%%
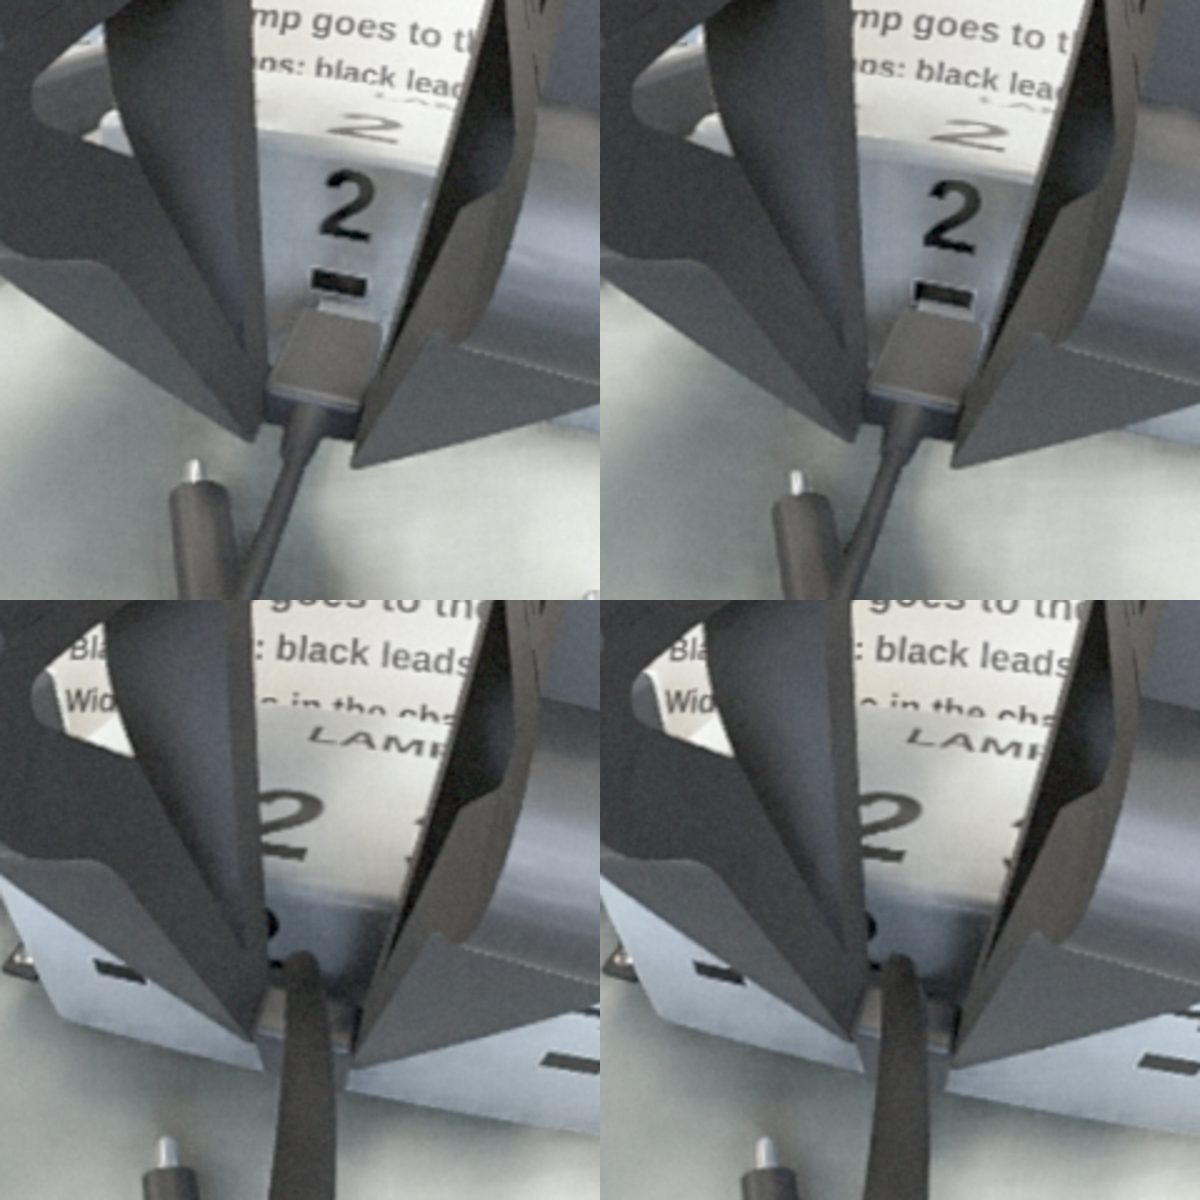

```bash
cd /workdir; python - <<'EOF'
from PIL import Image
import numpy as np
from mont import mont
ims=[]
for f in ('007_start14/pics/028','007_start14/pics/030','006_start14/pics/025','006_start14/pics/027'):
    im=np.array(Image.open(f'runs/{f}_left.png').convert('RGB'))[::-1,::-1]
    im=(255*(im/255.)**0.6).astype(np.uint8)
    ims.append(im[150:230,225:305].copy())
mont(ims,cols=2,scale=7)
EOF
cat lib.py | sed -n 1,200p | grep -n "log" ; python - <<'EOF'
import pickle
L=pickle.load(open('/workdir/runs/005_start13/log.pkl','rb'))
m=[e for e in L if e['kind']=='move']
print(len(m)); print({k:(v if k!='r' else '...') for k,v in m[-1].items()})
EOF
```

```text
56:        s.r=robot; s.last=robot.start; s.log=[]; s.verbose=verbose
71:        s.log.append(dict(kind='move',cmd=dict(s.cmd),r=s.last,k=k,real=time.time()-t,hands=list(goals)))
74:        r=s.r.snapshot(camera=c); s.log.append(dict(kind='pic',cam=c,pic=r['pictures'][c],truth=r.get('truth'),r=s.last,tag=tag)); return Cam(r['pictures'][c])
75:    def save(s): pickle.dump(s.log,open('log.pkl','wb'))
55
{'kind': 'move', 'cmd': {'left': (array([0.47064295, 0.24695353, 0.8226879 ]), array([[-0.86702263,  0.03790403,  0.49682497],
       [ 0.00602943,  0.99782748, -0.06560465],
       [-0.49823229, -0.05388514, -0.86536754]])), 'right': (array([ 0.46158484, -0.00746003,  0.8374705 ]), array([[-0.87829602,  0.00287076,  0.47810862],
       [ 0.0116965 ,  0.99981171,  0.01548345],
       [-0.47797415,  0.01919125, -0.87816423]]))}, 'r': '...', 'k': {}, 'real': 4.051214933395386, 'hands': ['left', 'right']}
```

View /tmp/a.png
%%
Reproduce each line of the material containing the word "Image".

from PIL import Image
    im=np.array(Image.open(f'runs/{f}_left.png').convert('RGB'))[::-1,::-1]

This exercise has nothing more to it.